Berlin Piano Quartet (Foto: Julian Lübbert)

Kammermusik

Kammermusik mit dem Berlin Piano Quartet

Das Klavierquartett ist eine ganz besondere musikalische Gattung: kammermusikalisch und symphonisch zugleich. Das aus philharmonischen Streichern und der Pianistin Kim Barbier bestehende Berlin Piano Quartet hat es sich zur Aufgabe gemacht, das eher selten aufgeführte Repertoire dieses Genres auf das Konzertpodium zu bringen. An diesem Abend stellt das Ensemble die Klavierquartette dreier Komponisten vor, die vor allem als Symphoniker bekannt sind: Gustav Mahler, Robert Schumann und Johannes Brahms.

Berlin Piano Quartet

Gustav Mahler

Quartettsatz für Violine, Viola, Violoncello und Klavier

Robert Schumann

Klavierquartett Es-Dur op. 47

Johannes Brahms

Klavierquartett Nr. 3 c-Moll op. 60

Termine und Karten

Verkaufshinweise

So, 17. Dez 2017, 20:00 Uhr

Kammermusiksaal | Einführung: 19:00 Uhr

Aboserie T

Programm

»Ich empfinde das Genre des Klavierquartetts als etwas ganz Besonderes – wegen seiner eigenen Klangfarbe«, meint der Bratscher Micha Afkham, der gemeinsam mit seinen philharmonischen Kollegen, dem Geiger Christophe Horak und dem Ersten Solo-Cellisten Bruno Delepelaire, sowie der Pianistin Kim Barbier das Berlin Piano Quartet gegründet hat. »Durch das Klavier müssen wir uns als Streicher ganz anders in den Gesamtklang einfügen. Das ist für mich eine neue Herausforderung!« Das Zusammenwirken von Tasteninstrument und Streichern eröffnet den Interpreten ungeahnte klangliche Möglichkeiten: Sie können intim wie ein Streichquartett, virtuos wie ein Klaviertrio und symphonisch wie ein kleines Orchester musizieren. Eine reizvolle Besetzung, von der sich seit der Wiener Klassik nahezu alle großen Komponisten inspirieren ließen.

Die vier Musiker haben einen Komponisten an den Beginn ihres Programms gestellt, den man nur als Symphoniker kennt und eigentlich nicht mit Kammermusik in Verbindung bringen würde: Gustav Mahler. Sein Klavierquartett a-Moll, von dem heute nur noch der erste Satz erhalten ist, entstand während seiner Studienzeit am Wiener Konservatorium. Ein Jugendwerk also, das noch nichts von den verzweiflungsvollen Abgründen ahnen lässt, die später so charakteristisch für die Klangsprache Mahlers werden, sondern – ganz in der romantischen Tradition stehend – einen melancholisch-sehnsuchtsvollen Ton anschlägt.
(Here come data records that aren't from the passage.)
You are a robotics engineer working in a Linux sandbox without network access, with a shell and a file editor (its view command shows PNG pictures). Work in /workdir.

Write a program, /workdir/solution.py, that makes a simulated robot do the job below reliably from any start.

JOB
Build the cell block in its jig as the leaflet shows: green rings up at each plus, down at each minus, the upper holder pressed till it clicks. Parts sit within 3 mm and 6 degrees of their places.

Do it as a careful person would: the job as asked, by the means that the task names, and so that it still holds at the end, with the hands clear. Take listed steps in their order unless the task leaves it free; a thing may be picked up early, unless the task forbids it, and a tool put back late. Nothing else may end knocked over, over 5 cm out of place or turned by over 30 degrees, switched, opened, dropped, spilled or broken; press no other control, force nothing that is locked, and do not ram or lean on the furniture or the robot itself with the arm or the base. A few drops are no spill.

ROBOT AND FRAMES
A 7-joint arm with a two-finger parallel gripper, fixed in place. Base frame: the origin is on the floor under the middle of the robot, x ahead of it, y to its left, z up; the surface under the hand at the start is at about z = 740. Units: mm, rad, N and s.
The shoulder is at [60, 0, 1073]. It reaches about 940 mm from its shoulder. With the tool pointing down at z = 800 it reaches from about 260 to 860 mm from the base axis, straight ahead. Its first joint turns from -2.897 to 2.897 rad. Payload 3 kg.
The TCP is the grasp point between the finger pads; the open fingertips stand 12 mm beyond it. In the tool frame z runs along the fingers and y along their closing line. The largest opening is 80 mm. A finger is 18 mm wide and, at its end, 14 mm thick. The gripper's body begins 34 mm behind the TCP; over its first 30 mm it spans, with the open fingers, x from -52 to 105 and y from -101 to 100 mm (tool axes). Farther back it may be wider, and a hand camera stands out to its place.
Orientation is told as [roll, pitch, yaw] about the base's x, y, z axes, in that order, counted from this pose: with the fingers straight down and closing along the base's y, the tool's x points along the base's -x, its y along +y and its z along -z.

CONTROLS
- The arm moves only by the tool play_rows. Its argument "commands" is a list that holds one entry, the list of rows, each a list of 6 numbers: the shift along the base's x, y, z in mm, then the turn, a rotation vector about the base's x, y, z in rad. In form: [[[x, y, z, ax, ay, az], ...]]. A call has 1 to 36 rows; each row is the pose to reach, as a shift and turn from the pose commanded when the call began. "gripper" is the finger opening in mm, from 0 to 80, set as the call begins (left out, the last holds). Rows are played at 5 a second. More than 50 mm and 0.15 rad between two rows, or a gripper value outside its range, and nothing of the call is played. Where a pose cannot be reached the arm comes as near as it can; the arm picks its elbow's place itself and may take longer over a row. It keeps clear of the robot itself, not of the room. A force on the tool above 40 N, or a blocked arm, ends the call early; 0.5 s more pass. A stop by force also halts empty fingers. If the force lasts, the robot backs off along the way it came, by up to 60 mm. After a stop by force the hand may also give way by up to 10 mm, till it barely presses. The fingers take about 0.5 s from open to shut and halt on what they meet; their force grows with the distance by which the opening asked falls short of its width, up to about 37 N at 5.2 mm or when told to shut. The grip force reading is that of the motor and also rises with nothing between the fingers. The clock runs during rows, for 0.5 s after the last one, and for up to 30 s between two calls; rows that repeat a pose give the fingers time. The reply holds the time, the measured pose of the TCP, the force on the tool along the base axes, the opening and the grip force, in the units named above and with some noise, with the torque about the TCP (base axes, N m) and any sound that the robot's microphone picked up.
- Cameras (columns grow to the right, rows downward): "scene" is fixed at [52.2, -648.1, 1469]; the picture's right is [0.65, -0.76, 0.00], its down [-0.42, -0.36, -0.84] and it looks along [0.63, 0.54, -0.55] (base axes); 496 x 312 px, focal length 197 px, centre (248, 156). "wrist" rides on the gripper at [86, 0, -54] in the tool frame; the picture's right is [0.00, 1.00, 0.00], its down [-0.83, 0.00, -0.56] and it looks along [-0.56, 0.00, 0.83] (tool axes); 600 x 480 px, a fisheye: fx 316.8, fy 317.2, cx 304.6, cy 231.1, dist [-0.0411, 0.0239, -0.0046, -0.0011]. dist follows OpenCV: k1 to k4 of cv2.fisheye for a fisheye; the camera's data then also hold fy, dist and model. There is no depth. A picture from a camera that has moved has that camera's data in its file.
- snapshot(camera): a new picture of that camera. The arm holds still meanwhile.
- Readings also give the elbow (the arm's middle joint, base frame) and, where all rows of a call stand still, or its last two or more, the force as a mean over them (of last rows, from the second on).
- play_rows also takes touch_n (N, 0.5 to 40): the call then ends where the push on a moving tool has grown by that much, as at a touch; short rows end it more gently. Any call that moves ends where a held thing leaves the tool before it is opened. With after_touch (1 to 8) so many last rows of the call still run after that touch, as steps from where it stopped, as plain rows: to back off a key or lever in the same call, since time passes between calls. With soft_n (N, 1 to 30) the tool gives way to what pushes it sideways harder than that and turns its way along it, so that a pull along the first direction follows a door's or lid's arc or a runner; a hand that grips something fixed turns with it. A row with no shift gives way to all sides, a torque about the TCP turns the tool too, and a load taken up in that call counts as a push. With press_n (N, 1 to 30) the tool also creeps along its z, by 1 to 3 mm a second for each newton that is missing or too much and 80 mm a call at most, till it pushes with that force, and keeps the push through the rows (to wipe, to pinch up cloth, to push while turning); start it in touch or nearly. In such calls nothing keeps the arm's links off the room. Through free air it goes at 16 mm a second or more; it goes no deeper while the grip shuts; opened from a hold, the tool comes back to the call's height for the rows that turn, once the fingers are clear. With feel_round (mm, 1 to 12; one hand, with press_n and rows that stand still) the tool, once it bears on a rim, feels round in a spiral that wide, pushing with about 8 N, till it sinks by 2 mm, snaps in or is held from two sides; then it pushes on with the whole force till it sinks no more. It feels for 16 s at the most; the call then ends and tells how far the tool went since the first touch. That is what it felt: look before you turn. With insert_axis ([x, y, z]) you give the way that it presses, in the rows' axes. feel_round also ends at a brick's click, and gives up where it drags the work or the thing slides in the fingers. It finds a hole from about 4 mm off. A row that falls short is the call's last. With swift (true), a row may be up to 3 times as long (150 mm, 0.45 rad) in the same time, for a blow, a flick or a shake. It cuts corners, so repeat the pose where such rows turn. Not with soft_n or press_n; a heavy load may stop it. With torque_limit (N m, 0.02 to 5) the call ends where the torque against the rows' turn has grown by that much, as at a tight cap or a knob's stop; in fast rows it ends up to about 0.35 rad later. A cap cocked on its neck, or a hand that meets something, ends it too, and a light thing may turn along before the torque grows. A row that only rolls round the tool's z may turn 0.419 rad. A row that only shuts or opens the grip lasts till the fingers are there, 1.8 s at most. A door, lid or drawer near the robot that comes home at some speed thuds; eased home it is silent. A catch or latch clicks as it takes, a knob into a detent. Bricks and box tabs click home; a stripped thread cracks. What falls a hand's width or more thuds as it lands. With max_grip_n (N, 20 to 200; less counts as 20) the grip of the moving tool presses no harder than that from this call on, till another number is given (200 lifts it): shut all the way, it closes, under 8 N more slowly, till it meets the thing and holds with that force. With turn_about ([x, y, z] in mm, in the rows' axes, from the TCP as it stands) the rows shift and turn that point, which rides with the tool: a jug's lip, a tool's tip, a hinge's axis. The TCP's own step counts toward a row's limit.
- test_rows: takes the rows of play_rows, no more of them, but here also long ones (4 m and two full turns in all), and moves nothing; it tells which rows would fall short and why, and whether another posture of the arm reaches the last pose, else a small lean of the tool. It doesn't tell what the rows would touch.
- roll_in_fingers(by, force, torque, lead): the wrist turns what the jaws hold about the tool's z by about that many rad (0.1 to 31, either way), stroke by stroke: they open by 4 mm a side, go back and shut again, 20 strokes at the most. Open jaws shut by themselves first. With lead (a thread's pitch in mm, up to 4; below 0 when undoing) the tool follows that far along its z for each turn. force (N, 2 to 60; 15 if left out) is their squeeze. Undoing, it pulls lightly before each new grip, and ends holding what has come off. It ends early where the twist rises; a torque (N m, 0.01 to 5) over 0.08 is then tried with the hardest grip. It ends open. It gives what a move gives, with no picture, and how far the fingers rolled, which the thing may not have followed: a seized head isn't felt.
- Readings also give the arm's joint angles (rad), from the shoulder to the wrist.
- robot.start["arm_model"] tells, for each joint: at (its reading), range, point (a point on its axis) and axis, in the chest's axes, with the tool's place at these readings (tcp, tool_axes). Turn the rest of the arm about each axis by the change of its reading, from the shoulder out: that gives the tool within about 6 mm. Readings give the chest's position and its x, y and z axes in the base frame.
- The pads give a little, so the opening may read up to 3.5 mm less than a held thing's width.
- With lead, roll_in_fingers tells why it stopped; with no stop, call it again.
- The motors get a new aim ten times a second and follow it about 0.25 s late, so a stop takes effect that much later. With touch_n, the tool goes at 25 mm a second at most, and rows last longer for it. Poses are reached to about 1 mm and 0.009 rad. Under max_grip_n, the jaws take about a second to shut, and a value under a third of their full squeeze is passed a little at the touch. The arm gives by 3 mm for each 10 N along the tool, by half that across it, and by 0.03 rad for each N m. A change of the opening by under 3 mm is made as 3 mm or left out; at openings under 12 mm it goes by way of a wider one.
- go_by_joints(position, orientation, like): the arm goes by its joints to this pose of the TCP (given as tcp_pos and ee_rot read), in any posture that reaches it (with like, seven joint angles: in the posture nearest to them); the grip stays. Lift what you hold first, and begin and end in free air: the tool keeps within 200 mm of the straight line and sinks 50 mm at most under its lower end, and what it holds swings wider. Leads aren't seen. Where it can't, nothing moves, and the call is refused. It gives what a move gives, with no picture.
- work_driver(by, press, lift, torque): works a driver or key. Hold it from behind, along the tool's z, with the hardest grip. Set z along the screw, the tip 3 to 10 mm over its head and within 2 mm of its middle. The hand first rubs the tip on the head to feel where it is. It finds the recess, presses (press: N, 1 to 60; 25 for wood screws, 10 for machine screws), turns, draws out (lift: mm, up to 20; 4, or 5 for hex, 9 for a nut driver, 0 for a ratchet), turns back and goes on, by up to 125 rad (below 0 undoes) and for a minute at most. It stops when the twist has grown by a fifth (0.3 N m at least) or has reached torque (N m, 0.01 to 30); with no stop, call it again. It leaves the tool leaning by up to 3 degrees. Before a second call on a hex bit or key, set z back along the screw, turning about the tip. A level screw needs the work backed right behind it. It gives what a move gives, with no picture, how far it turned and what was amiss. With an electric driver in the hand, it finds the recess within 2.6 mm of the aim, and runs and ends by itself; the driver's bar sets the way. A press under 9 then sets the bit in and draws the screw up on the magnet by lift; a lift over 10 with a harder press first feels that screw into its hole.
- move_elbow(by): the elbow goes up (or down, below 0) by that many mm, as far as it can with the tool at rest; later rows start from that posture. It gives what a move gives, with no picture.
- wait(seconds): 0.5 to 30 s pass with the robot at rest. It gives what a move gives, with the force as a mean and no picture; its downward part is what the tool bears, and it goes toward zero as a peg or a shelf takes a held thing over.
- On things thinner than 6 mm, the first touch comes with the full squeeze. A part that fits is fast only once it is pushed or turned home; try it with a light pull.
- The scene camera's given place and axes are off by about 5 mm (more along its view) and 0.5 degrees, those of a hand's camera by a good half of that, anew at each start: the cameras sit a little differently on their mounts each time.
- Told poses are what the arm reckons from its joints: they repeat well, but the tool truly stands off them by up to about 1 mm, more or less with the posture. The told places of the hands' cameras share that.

Das Klavierquartett Es-Dur, das Robert Schumann in seinem »Kammermusikjahr« 1842 komponiert hat, ist dagegen ein Referenzwerk der Gattung – wegen der subtilen thematischen Gestaltung, die sämtliche vier Sätze miteinander verbindet, und der ausgewogenen Behandlung der Stimmen, die sich als gleichberechtigte Partner einander gegenüberstehen. In direkter Verbindung zu Robert Schumann steht das Klavierquartett c-Moll von Johannes Brahms. Der Komponist brachte in ihm seine tiefe Verzweiflung über seine unerfüllte Liebe zu Schumanns Ehefrau Clara zum Ausdruck. Sich als ausgeschlossener Dritter in einem Dreiecksverhältnis empfindend, spricht er von einer »Werther-Stimmung«, die er in das gesamte Klavierquartett hineingelegt hat.